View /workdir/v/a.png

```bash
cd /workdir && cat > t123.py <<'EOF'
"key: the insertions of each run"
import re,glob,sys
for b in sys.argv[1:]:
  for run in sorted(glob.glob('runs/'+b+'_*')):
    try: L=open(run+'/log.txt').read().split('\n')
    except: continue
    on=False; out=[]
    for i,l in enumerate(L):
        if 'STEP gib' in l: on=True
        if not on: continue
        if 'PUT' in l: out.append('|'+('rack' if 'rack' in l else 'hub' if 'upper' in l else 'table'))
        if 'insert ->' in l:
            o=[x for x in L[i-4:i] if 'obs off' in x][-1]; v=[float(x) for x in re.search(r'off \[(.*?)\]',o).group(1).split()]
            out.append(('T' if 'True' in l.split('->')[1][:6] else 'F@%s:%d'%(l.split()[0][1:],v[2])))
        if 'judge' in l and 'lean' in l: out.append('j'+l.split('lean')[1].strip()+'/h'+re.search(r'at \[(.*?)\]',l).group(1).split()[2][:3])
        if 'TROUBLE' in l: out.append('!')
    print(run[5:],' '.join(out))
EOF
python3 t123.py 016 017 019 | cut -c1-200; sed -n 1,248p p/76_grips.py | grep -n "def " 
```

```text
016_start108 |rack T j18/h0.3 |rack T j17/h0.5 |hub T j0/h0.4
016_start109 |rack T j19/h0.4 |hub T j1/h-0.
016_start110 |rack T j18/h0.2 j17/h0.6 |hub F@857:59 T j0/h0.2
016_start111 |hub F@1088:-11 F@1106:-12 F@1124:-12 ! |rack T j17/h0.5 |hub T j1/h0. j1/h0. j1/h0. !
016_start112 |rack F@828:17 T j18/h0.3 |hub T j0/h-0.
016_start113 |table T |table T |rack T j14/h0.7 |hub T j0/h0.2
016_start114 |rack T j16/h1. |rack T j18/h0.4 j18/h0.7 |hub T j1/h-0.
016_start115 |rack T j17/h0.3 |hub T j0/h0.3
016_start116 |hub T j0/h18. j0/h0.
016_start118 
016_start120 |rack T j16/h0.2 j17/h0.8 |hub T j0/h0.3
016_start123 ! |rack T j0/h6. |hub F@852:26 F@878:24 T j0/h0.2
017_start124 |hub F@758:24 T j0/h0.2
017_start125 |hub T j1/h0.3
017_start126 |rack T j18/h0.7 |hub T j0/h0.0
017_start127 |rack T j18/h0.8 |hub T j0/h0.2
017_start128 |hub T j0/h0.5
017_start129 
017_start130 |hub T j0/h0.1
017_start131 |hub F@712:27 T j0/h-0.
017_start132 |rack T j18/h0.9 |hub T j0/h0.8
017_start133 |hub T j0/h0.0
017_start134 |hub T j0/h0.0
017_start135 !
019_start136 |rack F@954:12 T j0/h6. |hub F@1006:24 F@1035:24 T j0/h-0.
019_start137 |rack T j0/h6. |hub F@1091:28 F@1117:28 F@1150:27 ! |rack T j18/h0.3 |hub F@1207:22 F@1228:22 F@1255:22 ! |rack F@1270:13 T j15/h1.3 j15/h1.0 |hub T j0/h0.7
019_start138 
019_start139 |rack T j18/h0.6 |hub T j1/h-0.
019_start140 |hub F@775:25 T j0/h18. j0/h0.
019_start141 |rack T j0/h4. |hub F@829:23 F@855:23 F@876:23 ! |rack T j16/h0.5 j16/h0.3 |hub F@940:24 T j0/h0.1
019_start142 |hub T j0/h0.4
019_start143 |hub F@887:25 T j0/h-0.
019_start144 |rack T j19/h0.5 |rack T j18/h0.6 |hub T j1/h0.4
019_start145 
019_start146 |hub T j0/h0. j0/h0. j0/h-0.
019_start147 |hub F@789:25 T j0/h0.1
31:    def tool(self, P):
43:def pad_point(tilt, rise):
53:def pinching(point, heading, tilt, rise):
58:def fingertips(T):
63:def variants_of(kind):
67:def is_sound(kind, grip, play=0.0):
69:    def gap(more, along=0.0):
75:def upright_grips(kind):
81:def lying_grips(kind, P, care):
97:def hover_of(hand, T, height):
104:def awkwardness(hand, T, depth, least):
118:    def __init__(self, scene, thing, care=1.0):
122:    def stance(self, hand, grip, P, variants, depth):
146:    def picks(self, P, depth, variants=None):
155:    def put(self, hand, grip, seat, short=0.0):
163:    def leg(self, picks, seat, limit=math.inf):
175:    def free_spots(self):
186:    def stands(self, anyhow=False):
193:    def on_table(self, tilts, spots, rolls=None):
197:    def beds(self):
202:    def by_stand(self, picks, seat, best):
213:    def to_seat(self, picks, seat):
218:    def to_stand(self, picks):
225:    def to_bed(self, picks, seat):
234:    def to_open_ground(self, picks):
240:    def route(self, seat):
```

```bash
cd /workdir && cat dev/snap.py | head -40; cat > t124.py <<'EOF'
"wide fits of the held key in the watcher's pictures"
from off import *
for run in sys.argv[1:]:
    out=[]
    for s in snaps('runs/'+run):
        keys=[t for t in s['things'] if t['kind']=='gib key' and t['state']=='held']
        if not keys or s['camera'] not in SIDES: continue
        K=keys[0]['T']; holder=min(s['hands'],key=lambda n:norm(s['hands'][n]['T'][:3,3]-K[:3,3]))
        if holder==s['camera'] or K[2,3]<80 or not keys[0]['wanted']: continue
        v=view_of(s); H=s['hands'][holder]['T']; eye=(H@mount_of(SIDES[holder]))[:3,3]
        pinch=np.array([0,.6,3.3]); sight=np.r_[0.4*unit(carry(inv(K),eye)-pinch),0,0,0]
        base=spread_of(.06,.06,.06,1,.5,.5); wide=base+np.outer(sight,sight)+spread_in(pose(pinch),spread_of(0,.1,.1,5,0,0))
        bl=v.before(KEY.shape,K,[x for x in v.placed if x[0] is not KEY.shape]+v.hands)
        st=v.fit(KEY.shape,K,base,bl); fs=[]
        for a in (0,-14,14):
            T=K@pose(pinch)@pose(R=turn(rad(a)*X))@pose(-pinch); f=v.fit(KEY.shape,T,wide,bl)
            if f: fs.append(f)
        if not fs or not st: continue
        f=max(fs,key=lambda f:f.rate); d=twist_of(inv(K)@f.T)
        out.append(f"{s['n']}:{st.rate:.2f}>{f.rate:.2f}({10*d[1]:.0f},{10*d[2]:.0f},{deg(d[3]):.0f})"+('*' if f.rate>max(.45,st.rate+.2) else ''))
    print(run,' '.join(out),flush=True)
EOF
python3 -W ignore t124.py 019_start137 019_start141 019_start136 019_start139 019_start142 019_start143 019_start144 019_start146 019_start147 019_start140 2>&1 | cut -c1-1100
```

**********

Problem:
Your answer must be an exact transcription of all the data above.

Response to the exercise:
View /workdir/v/a.png

```bash
cd /workdir && cat > t123.py <<'EOF'
"key: the insertions of each run"
import re,glob,sys
for b in sys.argv[1:]:
  for run in sorted(glob.glob('runs/'+b+'_*')):
    try: L=open(run+'/log.txt').read().split('\n')
    except: continue
    on=False; out=[]
    for i,l in enumerate(L):
        if 'STEP gib' in l: on=True
        if not on: continue
        if 'PUT' in l: out.append('|'+('rack' if 'rack' in l else 'hub' if 'upper' in l else 'table'))
        if 'insert ->' in l:
            o=[x for x in L[i-4:i] if 'obs off' in x][-1]; v=[float(x) for x in re.search(r'off \[(.*?)\]',o).group(1).split()]
            out.append(('T' if 'True' in l.split('->')[1][:6] else 'F@%s:%d'%(l.split()[0][1:],v[2])))
        if 'judge' in l and 'lean' in l: out.append('j'+l.split('lean')[1].strip()+'/h'+re.search(r'at \[(.*?)\]',l).group(1).split()[2][:3])
        if 'TROUBLE' in l: out.append('!')
    print(run[5:],' '.join(out))
EOF
python3 t123.py 016 017 019 | cut -c1-200; sed -n 1,248p p/76_grips.py | grep -n "def " 
```

```text
016_start108 |rack T j18/h0.3 |rack T j17/h0.5 |hub T j0/h0.4
016_start109 |rack T j19/h0.4 |hub T j1/h-0.
016_start110 |rack T j18/h0.2 j17/h0.6 |hub F@857:59 T j0/h0.2
016_start111 |hub F@1088:-11 F@1106:-12 F@1124:-12 ! |rack T j17/h0.5 |hub T j1/h0. j1/h0. j1/h0. !
016_start112 |rack F@828:17 T j18/h0.3 |hub T j0/h-0.
016_start113 |table T |table T |rack T j14/h0.7 |hub T j0/h0.2
016_start114 |rack T j16/h1. |rack T j18/h0.4 j18/h0.7 |hub T j1/h-0.
016_start115 |rack T j17/h0.3 |hub T j0/h0.3
016_start116 |hub T j0/h18. j0/h0.
016_start118 
016_start120 |rack T j16/h0.2 j17/h0.8 |hub T j0/h0.3
016_start123 ! |rack T j0/h6. |hub F@852:26 F@878:24 T j0/h0.2
017_start124 |hub F@758:24 T j0/h0.2
017_start125 |hub T j1/h0.3
017_start126 |rack T j18/h0.7 |hub T j0/h0.0
017_start127 |rack T j18/h0.8 |hub T j0/h0.2
017_start128 |hub T j0/h0.5
017_start129 
017_start130 |hub T j0/h0.1
017_start131 |hub F@712:27 T j0/h-0.
017_start132 |rack T j18/h0.9 |hub T j0/h0.8
017_start133 |hub T j0/h0.0
017_start134 |hub T j0/h0.0
017_start135 !
019_start136 |rack F@954:12 T j0/h6. |hub F@1006:24 F@1035:24 T j0/h-0.
019_start137 |rack T j0/h6. |hub F@1091:28 F@1117:28 F@1150:27 ! |rack T j18/h0.3 |hub F@1207:22 F@1228:22 F@1255:22 ! |rack F@1270:13 T j15/h1.3 j15/h1.0 |hub T j0/h0.7
019_start138 
019_start139 |rack T j18/h0.6 |hub T j1/h-0.
019_start140 |hub F@775:25 T j0/h18. j0/h0.
019_start141 |rack T j0/h4. |hub F@829:23 F@855:23 F@876:23 ! |rack T j16/h0.5 j16/h0.3 |hub F@940:24 T j0/h0.1
019_start142 |hub T j0/h0.4
019_start143 |hub F@887:25 T j0/h-0.
019_start144 |rack T j19/h0.5 |rack T j18/h0.6 |hub T j1/h0.4
019_start145 
019_start146 |hub T j0/h0. j0/h0. j0/h-0.
019_start147 |hub F@789:25 T j0/h0.1
31:    def tool(self, P):
43:def pad_point(tilt, rise):
53:def pinching(point, heading, tilt, rise):
58:def fingertips(T):
63:def variants_of(kind):
67:def is_sound(kind, grip, play=0.0):
69:    def gap(more, along=0.0):
75:def upright_grips(kind):
81:def lying_grips(kind, P, care):
97:def hover_of(hand, T, height):
104:def awkwardness(hand, T, depth, least):
118:    def __init__(self, scene, thing, care=1.0):
122:    def stance(self, hand, grip, P, variants, depth):
146:    def picks(self, P, depth, variants=None):
155:    def put(self, hand, grip, seat, short=0.0):
163:    def leg(self, picks, seat, limit=math.inf):
175:    def free_spots(self):
186:    def stands(self, anyhow=False):
193:    def on_table(self, tilts, spots, rolls=None):
197:    def beds(self):
202:    def by_stand(self, picks, seat, best):
213:    def to_seat(self, picks, seat):
218:    def to_stand(self, picks):
225:    def to_bed(self, picks, seat):
234:    def to_open_ground(self, picks):
240:    def route(self, seat):
```

```bash
cd /workdir && cat dev/snap.py | head -40; cat > t124.py <<'EOF'
"wide fits of the held key in the watcher's pictures"
from off import *
for run in sys.argv[1:]:
    out=[]
    for s in snaps('runs/'+run):
        keys=[t for t in s['things'] if t['kind']=='gib key' and t['state']=='held']
        if not keys or s['camera'] not in SIDES: continue
        K=keys[0]['T']; holder=min(s['hands'],key=lambda n:norm(s['hands'][n]['T'][:3,3]-K[:3,3]))
        if holder==s['camera'] or K[2,3]<80 or not keys[0]['wanted']: continue
        v=view_of(s); H=s['hands'][holder]['T']; eye=(H@mount_of(SIDES[holder]))[:3,3]
        pinch=np.array([0,.6,3.3]); sight=np.r_[0.4*unit(carry(inv(K),eye)-pinch),0,0,0]
        base=spread_of(.06,.06,.06,1,.5,.5); wide=base+np.outer(sight,sight)+spread_in(pose(pinch),spread_of(0,.1,.1,5,0,0))
        bl=v.before(KEY.shape,K,[x for x in v.placed if x[0] is not KEY.shape]+v.hands)
        st=v.fit(KEY.shape,K,base,bl); fs=[]
        for a in (0,-14,14):
            T=K@pose(pinch)@pose(R=turn(rad(a)*X))@pose(-pinch); f=v.fit(KEY.shape,T,wide,bl)
            if f: fs.append(f)
        if not fs or not st: continue
        f=max(fs,key=lambda f:f.rate); d=twist_of(inv(K)@f.T)
        out.append(f"{s['n']}:{st.rate:.2f}>{f.rate:.2f}({10*d[1]:.0f},{10*d[2]:.0f},{deg(d[3]):.0f})"+('*' if f.rate>max(.45,st.rate+.2) else ''))
    print(run,' '.join(out),flush=True)
EOF
python3 -W ignore t124.py 019_start137 019_start141 019_start136 019_start139 019_start142 019_start143 019_start144 019_start146 019_start147 019_start140 2>&1 | cut -c1-1100
```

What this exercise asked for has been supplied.